I won’t repeat these arguments, though I certainly talk about them when I teach classes about social movements. Instead, here I will point to another way out, one that I’ve been studying since before the “slacktivism” complaint gained prominence in the early 2010s.

It won’t surprise you to learn that I argue for alternative social media where its users – or, as I prefer, members – are in control. These systems have been around since the early 2010s – indeed, they arose right around the time of Morozov’s slacktivism complaint. The latest iteration is ActivityPub-enabled federated social media.

Can folks doomscroll on the fediverse? Yes. Can folks post on the fediverse? Yes. Might they post about the latest outrage of Trump? Yes, definitely.

Does that mean they are failing to fight incipient fascism? No.

In fact, I argue that the act of running, moderating, and participating in federated social media is precisely the sort of organizing that Rose calls for. It’s just taking place in a media environment, rather than, say, in an NGO’s offices in a city.

Communities who make their own codes of conduct collectively establish how they want to relate to one another. They make decisions about content moderation. They make decisions about federating and defederating with other instances. They are governing themselves online.

This is another example of the “hard, unsexy work of organizing.” Moreover, to quote Rose further: “We need to collectively decide what kind of world we actually do want, and what we’re willing to do to achieve it.” Exactly. And part of that world is the communication infrastructure. Who should own it? Who should govern it? To what purpose should it be put – marketing messages and consumerism, or collective sensemaking?

With Silicon Valley executives and media moguls openly allying themselves with Donald Trump – and with Musk, owner of a major communication platform, actively involved in the Trump administration – we need media that operates outside of corporate control. We need non-capitalist, non-centralized media.

Indeed, we already have it! It’s been around for quite some time! And if you want unsexy hard work, set up your own server, recruit people to it, and moderate it.

The Art of Forgetting

It’s odd that I have to write this, because once again I feel like an actual, existing alternative to corporate social media exists.

But what’s odder to me still is that Rose ropes Bluesky into the same orbit as Twitter/X or Facebook:

Many Twitter refugees made a good choice in migrating from Musk’s X to Bluesky, carving out a new online space that is inhospitable to bigoted debate bros and time-wasting trolls. But in their enemies’ absence, many of these Left-leaning posters have just reverted to dunking on each other, preferring the catharsis of sectarian conflict over the hard work of organizing.

I thought Bluesky was supposed to be the alternative that allowed people more control? That puts algorithms in the hands of end users? That gives people choices? Instead, Rose is equating Bluesky with other corporate social media – it, like Meta or X, does not encourage “the hard work of organizing.”

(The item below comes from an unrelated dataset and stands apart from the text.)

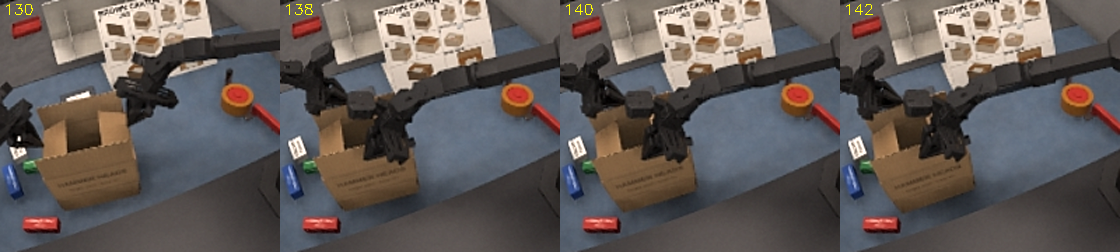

I increasingly tend to agree with that equation. Bluesky PBC has taken venture capital funding. It will face pressure to monetize. And along with that, it seems less and less invested in developing actual ways to decentralize.

However, you might disagree. Let’s set that aside. For now, I will point out that the critique of social media as a space for mere posting, doomscrolling, and algorithmic manipulation simply does not apply to the fediverse. The fediverse demands the hard work of organizing.

But for Rose to write this article, the only way the argument works is to forget the existence of the fediverse.

In my time studying non-corporate social media, I’ve seen this forgetting again and again. Fortunately, I’ve also seen the activists who make, run, moderate and participate in these non-corporate alternatives keep going, in spite of being forgotten or ignored.

That gives me hope that we can post our way out of fascism… on our social media.